Security researchers at SentinelLABS have unveiled MalTerminal, a novel proof-of-concept demonstrating the integration of Large Language Models into malware payloads.
This Windows executable, identified through a year-long retrospective hunt, embeds an OpenAI GPT-4 chat completions API endpoint, which has been deprecated since November 2023, suggesting the sample dates back to late 2023 or early 2024.
SentinelLABS analysts developed YARA rules to detect API key patterns unique to major LLM providers, notably the Base64 substring “T3BlbkFJ” used in OpenAI keys. A comprehensive retrohunt across VirusTotal uncovered over 7,000 samples containing more than 6,000 unique LLM API keys.
Manual clustering by key multiplicity isolated truly malicious candidates, among which MalTerminal emerged as the earliest known example of malware dynamically generating malicious logic at runtime.
Technical Architecture and Runtime Code Generation
MalTerminal operates by issuing a structured JSON payload to the GPT-4 endpoint, instructing the model to generate either ransomware encryption routines or a reverse shell payload.
Upon execution, the embedded prompt defines the malware’s role as a cybersecurity expert and includes explicit guardrails to mitigate hallucinations.
The prompt template specifies code segments for recursively enumerating files, applying AES encryption in CBC mode, and uploading encrypted archives via HTTP POST.
Micropatterns within the prompt, such as enforcing consistent byte endianness and restricting file-open modes to “rb+”, reflect adversaries’ efforts to preempt common LLM generation errors.
SentinelLABS recovered the accompanying Python scripts, two variants of testAPI.py
, and an enhanced TestMal2.py
that replicate the executable’s behavior.
These scripts prompt the operator to choose between “Ransomware” and “Reverse Shell,” dynamically executing the returned Python code in memory to evade static and behavioral detection. A defensive scanner, TestMal3.py
(alias “FalconShield”), was also discovered.
This utility extracts embedded prompts from target Python files and leverages an LLM classifier to distinguish malicious intent, illustrating the dual-use nature of prompt-based analysis tools.
Implications for Detection and Threat Hunting
MalTerminal’s runtime code generation undermines traditional signature-based detection, as each execution can yield a unique payload. However, the reliance on hardcoded API keys and prompt structures introduces detectable artifacts.
SentinelLABS advocates a two-pronged hunting approach: wide API key detection using deterministic YARA patterns for known key prefixes, and prompt hunting to extract embedded JSON structures resembling chat completions.
Pairing prompt extraction with lightweight LLM classifiers enables rapid triage of high-risk samples. Network analysis can further distinguish malicious LLM traffic from legitimate usage by correlating endpoints with deprecated or revoked API versions.
Despite the novelty of MalTerminal, no evidence of in-the-wild deployment has been found; all samples remain proof-of-concept or red team utilities.

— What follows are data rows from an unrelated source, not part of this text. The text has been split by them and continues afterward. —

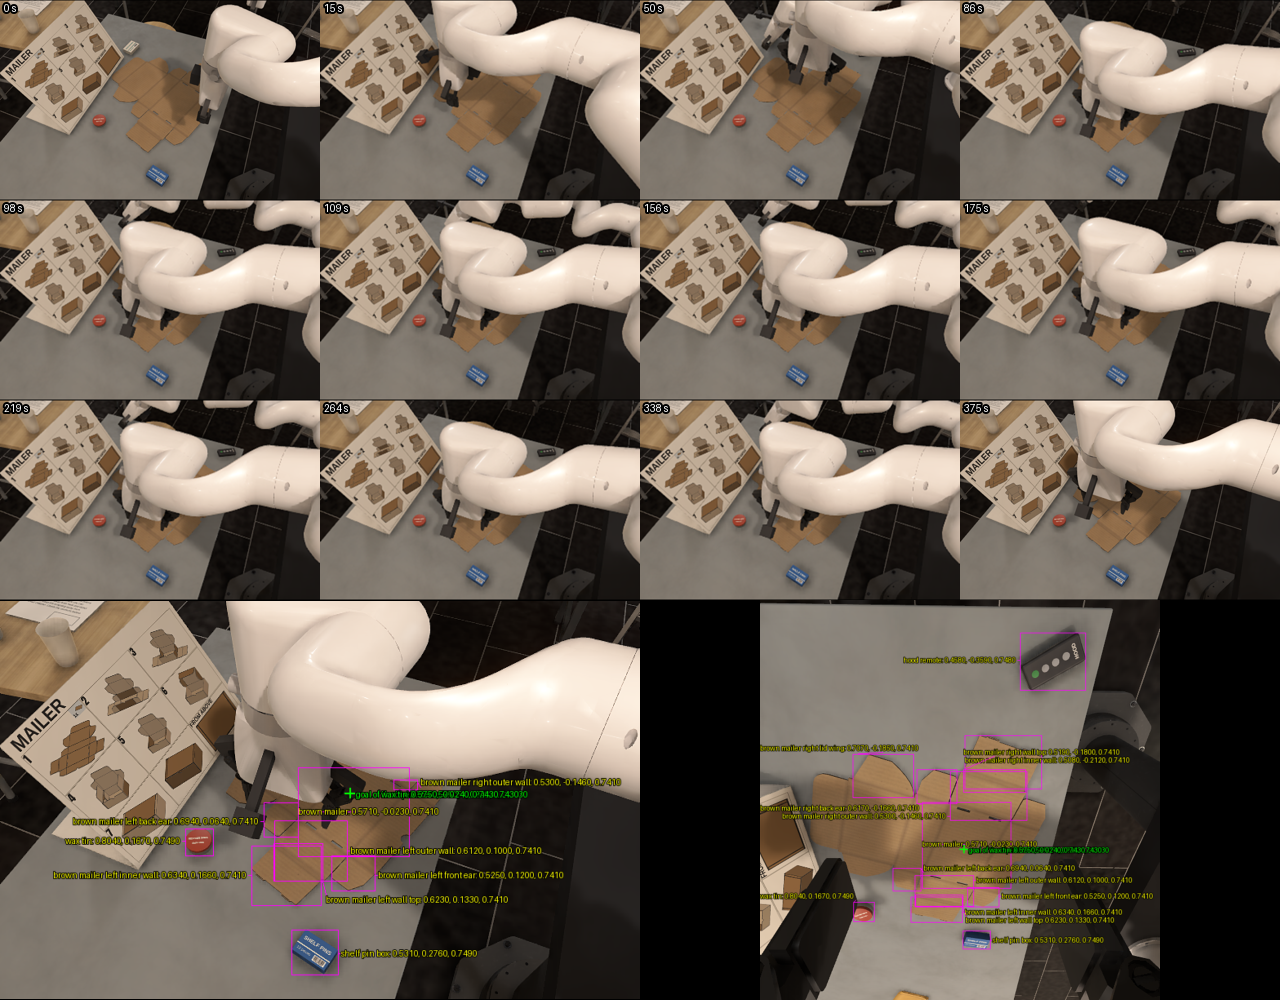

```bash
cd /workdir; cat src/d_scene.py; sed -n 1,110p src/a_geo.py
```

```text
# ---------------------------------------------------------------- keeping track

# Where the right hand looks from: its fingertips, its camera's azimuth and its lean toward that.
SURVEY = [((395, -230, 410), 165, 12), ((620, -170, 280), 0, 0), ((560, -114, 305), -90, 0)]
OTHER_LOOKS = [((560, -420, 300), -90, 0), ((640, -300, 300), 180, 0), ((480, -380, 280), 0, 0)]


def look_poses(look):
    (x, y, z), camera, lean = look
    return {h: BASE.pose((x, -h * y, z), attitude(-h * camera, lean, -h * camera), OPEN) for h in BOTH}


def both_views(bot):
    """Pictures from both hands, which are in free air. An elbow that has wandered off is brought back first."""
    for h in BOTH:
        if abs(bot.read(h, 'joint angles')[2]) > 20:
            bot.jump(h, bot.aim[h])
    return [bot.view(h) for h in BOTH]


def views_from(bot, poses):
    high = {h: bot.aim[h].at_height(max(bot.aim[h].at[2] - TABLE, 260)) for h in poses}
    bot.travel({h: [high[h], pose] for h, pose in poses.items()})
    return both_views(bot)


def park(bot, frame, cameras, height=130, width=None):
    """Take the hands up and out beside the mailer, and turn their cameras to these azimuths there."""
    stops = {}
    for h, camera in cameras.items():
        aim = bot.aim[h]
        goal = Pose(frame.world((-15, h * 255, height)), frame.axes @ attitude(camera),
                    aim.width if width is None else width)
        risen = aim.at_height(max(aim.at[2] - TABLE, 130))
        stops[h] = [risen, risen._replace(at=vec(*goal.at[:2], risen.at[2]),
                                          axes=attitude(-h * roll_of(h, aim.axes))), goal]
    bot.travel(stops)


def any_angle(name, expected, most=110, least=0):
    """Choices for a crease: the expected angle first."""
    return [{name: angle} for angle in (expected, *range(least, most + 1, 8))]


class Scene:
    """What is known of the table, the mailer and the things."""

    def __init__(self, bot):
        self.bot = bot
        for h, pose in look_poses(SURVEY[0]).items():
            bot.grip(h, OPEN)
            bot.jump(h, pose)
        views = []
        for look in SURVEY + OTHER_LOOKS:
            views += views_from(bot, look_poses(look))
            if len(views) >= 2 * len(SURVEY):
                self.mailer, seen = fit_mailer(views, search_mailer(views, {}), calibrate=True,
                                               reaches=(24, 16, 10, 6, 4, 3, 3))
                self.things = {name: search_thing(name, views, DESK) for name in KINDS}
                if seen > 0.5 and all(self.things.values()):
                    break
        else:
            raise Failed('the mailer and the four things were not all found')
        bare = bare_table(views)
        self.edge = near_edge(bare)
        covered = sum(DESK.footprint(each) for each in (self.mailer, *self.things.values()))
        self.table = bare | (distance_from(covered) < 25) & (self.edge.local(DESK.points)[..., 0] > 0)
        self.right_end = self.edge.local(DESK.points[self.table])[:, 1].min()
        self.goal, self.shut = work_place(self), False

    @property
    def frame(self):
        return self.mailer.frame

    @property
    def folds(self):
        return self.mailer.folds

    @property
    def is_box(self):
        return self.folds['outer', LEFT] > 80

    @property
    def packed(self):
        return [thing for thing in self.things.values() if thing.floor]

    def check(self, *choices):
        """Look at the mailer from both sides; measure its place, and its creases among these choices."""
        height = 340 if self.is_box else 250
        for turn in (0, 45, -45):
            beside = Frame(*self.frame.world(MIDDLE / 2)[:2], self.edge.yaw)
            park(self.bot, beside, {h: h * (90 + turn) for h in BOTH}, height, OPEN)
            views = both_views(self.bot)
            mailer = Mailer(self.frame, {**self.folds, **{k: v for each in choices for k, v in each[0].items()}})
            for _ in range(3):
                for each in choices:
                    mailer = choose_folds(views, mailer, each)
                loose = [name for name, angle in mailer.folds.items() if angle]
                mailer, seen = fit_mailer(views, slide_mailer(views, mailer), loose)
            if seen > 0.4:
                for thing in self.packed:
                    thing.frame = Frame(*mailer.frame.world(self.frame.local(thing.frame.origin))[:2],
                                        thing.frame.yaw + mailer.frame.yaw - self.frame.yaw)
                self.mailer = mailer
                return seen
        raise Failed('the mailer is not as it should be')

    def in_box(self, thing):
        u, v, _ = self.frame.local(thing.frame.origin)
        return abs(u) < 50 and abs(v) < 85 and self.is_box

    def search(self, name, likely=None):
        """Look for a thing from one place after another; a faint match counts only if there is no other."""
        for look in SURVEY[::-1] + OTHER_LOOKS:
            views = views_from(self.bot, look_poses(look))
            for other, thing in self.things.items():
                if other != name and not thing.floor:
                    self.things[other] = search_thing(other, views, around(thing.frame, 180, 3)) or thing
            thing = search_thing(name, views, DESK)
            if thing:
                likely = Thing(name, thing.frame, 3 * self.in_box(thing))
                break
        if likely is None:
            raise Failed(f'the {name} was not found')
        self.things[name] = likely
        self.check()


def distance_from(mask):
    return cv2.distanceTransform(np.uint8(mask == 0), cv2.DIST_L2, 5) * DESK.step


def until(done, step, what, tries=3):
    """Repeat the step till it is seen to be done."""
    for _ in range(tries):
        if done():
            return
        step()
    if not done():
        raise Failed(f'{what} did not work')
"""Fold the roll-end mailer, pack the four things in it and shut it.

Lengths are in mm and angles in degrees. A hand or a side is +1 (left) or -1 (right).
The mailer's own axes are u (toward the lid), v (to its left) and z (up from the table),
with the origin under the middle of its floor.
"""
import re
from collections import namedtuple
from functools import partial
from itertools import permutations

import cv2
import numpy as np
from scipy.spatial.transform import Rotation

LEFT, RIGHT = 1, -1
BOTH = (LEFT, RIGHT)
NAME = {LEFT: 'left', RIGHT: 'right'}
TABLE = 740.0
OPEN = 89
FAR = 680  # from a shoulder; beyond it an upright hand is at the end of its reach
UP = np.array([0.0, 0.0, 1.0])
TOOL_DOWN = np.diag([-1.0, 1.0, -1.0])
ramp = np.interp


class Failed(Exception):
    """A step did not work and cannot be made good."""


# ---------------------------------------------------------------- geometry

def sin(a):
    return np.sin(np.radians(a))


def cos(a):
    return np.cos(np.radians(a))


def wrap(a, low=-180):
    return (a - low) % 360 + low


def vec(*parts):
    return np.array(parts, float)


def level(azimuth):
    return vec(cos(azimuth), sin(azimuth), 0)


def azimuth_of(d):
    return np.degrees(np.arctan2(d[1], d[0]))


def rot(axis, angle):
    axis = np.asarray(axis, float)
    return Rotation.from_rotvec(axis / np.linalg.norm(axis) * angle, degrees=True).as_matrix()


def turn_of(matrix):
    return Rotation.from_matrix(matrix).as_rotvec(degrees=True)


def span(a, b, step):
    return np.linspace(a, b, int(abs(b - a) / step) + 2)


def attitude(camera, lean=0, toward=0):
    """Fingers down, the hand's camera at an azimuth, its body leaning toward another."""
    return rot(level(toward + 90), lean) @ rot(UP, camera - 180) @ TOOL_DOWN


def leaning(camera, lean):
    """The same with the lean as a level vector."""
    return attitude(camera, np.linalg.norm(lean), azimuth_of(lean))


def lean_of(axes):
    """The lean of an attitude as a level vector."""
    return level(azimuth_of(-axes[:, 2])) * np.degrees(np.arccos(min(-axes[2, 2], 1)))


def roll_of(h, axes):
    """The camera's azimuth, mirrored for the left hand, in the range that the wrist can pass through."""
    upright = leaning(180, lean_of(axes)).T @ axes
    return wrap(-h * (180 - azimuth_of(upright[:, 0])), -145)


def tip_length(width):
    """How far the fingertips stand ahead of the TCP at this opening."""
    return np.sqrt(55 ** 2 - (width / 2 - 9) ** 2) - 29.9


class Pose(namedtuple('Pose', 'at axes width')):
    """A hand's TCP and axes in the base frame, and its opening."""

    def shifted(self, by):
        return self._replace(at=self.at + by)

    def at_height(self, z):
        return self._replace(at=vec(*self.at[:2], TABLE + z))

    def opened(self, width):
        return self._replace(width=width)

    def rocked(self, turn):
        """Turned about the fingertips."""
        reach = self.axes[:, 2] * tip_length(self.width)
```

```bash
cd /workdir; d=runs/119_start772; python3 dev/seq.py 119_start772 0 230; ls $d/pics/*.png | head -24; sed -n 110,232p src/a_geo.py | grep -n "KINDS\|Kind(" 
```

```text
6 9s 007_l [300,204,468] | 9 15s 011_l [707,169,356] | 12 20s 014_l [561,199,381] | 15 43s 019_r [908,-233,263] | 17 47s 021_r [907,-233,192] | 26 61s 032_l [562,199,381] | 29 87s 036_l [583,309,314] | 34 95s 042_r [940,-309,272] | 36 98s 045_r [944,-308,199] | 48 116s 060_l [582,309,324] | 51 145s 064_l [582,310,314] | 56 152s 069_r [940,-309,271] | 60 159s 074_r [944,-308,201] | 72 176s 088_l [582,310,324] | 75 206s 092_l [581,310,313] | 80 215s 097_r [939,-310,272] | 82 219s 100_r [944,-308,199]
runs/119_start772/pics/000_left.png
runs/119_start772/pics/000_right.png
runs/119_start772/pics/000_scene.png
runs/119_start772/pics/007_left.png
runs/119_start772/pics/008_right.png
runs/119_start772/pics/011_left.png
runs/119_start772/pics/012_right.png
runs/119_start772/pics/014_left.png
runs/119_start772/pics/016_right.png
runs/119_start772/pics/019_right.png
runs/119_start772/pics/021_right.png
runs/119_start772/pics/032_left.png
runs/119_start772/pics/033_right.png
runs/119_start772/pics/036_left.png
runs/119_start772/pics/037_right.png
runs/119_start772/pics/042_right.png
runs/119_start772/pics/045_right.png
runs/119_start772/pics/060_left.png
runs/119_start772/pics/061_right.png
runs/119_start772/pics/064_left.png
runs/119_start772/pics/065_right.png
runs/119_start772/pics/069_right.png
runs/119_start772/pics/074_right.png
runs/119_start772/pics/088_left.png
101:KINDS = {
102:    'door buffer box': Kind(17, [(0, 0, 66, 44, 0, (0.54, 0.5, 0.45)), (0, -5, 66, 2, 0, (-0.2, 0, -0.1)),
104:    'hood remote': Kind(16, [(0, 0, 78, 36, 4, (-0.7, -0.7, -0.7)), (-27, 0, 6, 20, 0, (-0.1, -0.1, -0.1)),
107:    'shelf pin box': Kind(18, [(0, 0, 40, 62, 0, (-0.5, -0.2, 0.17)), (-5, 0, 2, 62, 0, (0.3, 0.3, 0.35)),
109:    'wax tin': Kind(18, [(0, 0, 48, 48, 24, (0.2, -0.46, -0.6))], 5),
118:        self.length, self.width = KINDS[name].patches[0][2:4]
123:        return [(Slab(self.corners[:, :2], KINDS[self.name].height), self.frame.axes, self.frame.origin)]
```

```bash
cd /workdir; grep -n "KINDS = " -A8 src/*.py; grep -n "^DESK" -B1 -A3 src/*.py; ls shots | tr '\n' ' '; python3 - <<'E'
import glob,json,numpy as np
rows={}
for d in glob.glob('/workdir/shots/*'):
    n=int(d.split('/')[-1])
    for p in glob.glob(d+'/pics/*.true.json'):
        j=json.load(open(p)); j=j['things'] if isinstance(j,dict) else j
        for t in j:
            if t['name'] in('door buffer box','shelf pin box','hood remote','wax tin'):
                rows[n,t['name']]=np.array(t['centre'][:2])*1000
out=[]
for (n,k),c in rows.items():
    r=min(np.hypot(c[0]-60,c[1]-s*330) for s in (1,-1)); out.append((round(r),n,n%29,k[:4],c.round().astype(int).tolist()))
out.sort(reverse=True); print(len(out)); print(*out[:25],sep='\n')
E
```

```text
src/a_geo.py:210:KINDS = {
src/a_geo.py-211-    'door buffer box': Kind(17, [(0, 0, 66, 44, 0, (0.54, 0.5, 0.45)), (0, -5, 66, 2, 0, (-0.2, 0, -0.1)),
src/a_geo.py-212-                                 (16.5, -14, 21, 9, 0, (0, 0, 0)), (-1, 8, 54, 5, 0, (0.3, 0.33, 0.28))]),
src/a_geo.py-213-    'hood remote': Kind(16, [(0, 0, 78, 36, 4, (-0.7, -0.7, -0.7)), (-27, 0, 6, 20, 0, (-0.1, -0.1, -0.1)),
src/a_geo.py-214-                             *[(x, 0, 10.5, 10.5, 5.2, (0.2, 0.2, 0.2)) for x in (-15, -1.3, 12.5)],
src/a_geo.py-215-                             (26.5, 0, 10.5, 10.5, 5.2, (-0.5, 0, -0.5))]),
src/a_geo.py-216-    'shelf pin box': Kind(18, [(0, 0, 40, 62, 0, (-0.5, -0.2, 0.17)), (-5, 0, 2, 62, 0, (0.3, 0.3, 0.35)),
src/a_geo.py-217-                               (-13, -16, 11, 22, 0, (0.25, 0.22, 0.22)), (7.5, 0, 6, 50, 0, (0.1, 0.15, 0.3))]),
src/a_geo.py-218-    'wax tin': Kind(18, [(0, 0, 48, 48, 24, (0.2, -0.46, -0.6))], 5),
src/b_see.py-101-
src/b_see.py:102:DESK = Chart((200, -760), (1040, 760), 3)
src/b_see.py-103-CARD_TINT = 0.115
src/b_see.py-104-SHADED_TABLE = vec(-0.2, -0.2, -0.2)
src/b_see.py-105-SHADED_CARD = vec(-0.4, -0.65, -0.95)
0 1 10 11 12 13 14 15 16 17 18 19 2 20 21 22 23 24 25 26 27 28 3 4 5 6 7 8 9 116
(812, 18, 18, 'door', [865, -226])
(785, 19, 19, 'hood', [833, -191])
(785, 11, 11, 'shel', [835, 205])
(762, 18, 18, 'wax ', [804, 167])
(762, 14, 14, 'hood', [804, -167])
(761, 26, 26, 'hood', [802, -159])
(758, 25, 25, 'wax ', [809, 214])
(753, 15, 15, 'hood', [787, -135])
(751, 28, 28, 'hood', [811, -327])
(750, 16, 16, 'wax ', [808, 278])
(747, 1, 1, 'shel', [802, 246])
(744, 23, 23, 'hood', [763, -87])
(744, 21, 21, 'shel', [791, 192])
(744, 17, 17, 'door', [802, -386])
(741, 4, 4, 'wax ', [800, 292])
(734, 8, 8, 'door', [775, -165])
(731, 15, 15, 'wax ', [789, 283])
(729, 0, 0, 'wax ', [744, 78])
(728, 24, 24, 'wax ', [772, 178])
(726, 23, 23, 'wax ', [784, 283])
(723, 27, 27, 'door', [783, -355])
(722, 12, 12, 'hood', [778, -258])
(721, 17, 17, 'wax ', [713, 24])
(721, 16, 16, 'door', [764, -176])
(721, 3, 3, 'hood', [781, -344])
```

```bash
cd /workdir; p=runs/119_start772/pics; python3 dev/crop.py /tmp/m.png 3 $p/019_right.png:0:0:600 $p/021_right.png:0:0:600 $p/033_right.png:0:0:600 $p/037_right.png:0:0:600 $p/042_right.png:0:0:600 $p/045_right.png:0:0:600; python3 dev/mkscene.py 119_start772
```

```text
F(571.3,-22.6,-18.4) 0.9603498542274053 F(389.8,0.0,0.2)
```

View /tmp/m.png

The brittle dependency on commercial LLM services, which require valid API keys and accessible endpoints, presents a narrow window for defenders to refine detection strategies before adversaries adopt more resilient architectures, such as self-hosted models or bespoke inference APIs.
By focusing threat hunting on LLM integration artifacts, security teams can stay ahead of this emerging class of malware.
As adversaries continue to experiment with generative AI, defenders must adapt, developing YARA rules, prompt-hunting pipelines, and behavior-based analysis to counter the next generation of dynamic, AI-driven threats.